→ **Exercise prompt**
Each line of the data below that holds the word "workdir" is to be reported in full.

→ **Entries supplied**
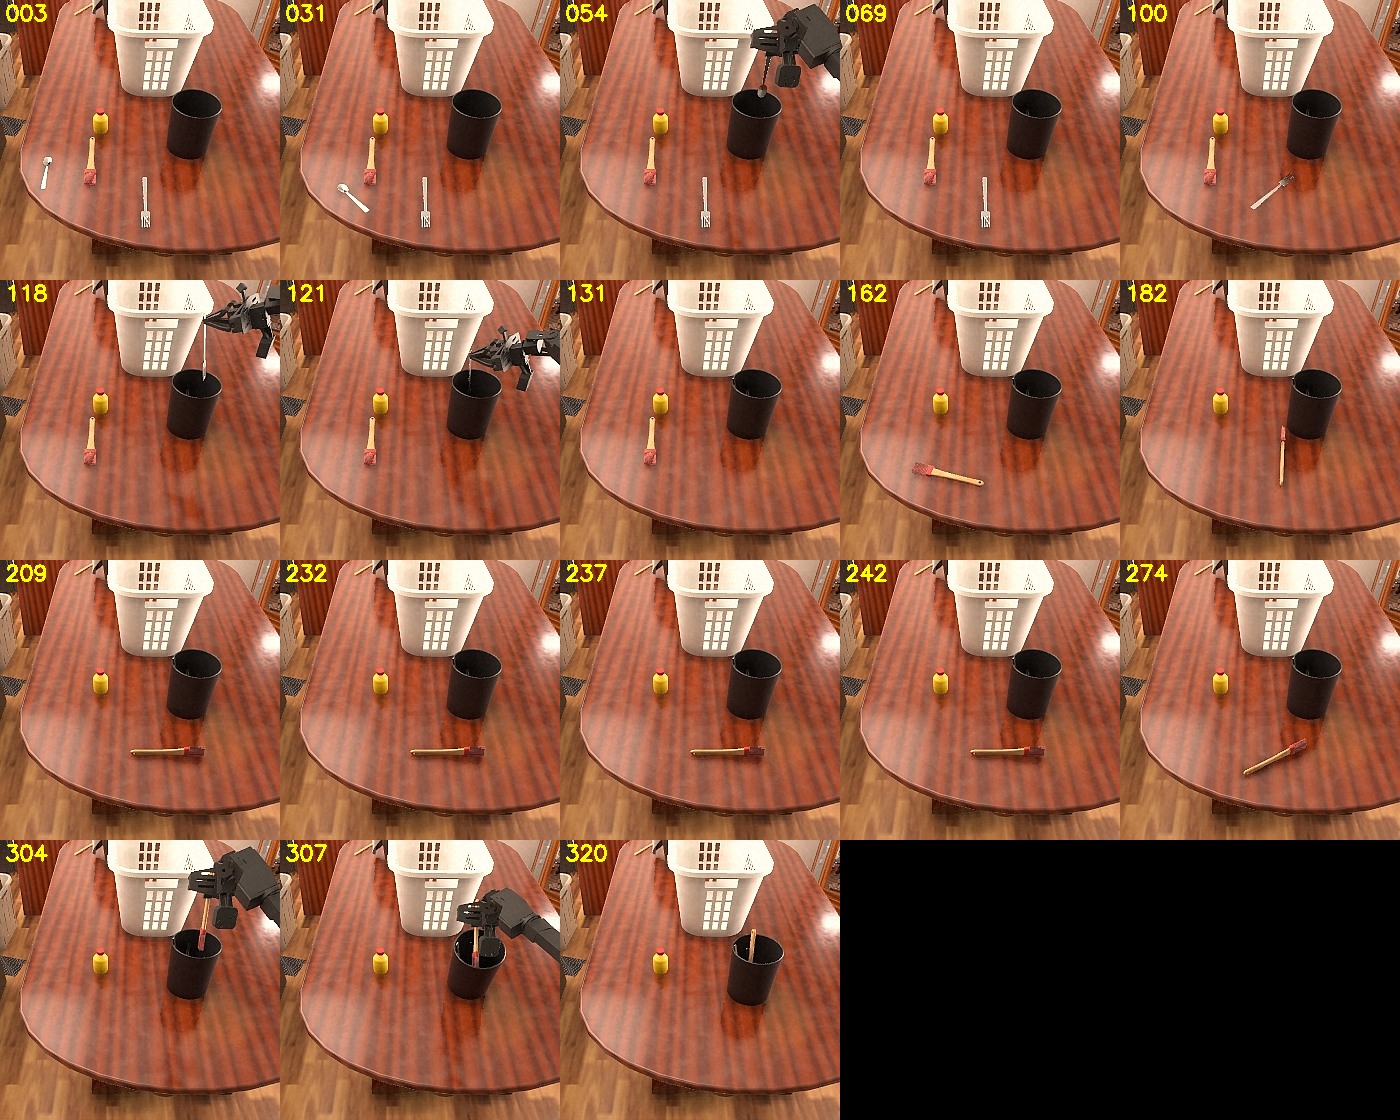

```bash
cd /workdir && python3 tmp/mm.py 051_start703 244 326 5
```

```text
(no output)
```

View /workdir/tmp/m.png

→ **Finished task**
cd /workdir && python3 tmp/mm.py 051_start703 244 326 5
View /workdir/tmp/m.png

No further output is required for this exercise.